In A Court of Refuge, Judge Ginger Lerner-Wren tells the story of how the first dedicated mental health court in the United States grew from an offshoot of her criminal division, held during lunch hour without the aid of any federal funding, to a revolutionary institution. Of the two hundred thousand people behind bars at the court’s inception in 1997, more than one in ten were known to have schizophrenia, bipolar disorder, or major depression. To date, the court has successfully diverted more than twenty thousand people suffering from various psychiatric conditions from jail and into treatment facilities and other community resources. Working under the theoretical framework of therapeutic jurisprudence, Judge Lerner-Wren and her growing network of fierce, determined advocates, families, and supporters sparked a national movement to conceptualize courts as a place of healing. Today, there are hundreds of such courts in the US.

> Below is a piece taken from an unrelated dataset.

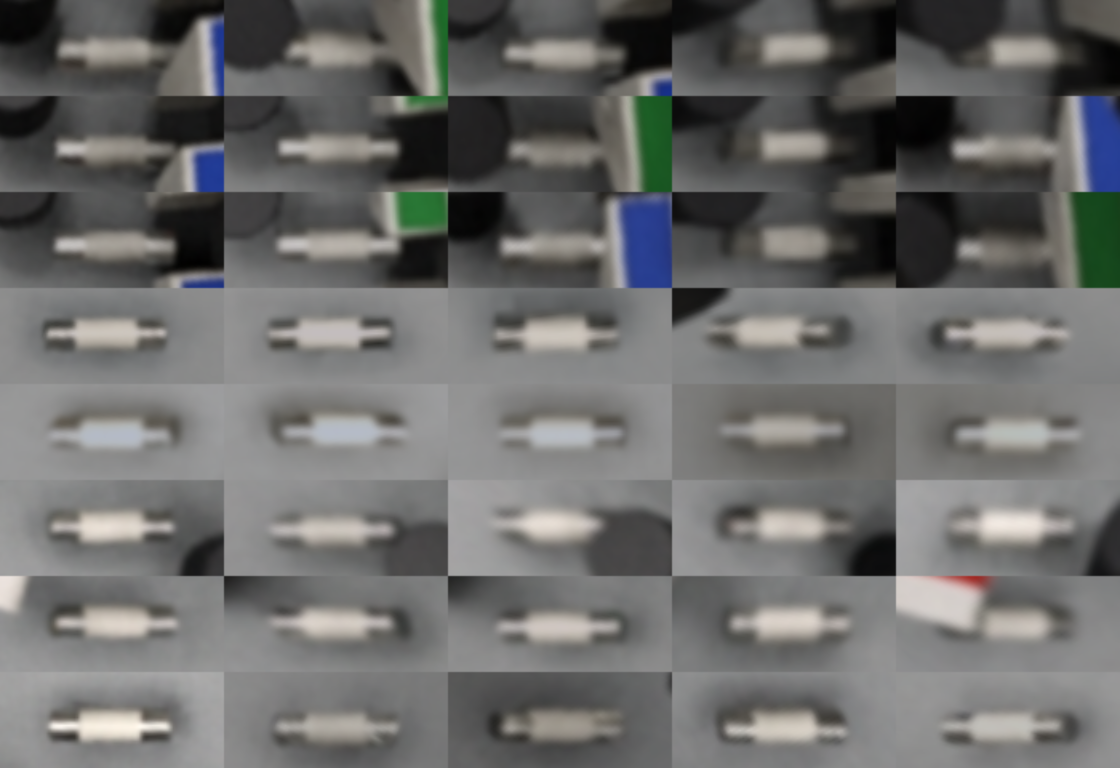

Poignant and compassionately written, A Court of Refuge demonstrates both the potential relief mental health courts can provide to underserved communities and their limitations in a system in dire need of vast overhauls of the policies that got us here. Lerner-Wren presents a refreshing possibility for a future in which criminal justice and mental health care can work in tandem to address this vexing human rights issue—and to change our attitudes about mental illness as a whole.
PUBLISHERS WEEKLY
Lerner-Wren, who presided over the nation's first mental-health court in Broward County, Fla., recounts the need for and accomplishments of that court in this revealing but muddled work of legal advocacy. Founded in 1997, Broward County's mental-health court, modeled after drug-treatment courts, aimed to divert the mentally ill from jails and prisons and toward social services and health-care treatment. Such an approach may decrease recidivism and afford a better quality of life to people with mental-health problems, but its main goal is to promote dignity and reject stigma, Lerner-Wren writes. To this point, she shuns statistics on the court's effectiveness as a crime-reduction tool ("Data schmata," she recalls saying when the usefulness of such courts was challenged at a policy conference), though she favors dense, repetitive statistics on mentally ill, homeless, and incarcerated populations. Sections covering deinstitutionalization, criminalization, therapeutic jurisprudence, and family caretakers, illustrated using court cases, reveal the most about the court's work. The writing, however, is hampered by stilted dialogue, repeated introductions to people and concepts, and general disorganization, while details of the court's day-to-day processes remain sparse. As a result, this well-intentioned book's appeal to both specialists and lay readers will be limited.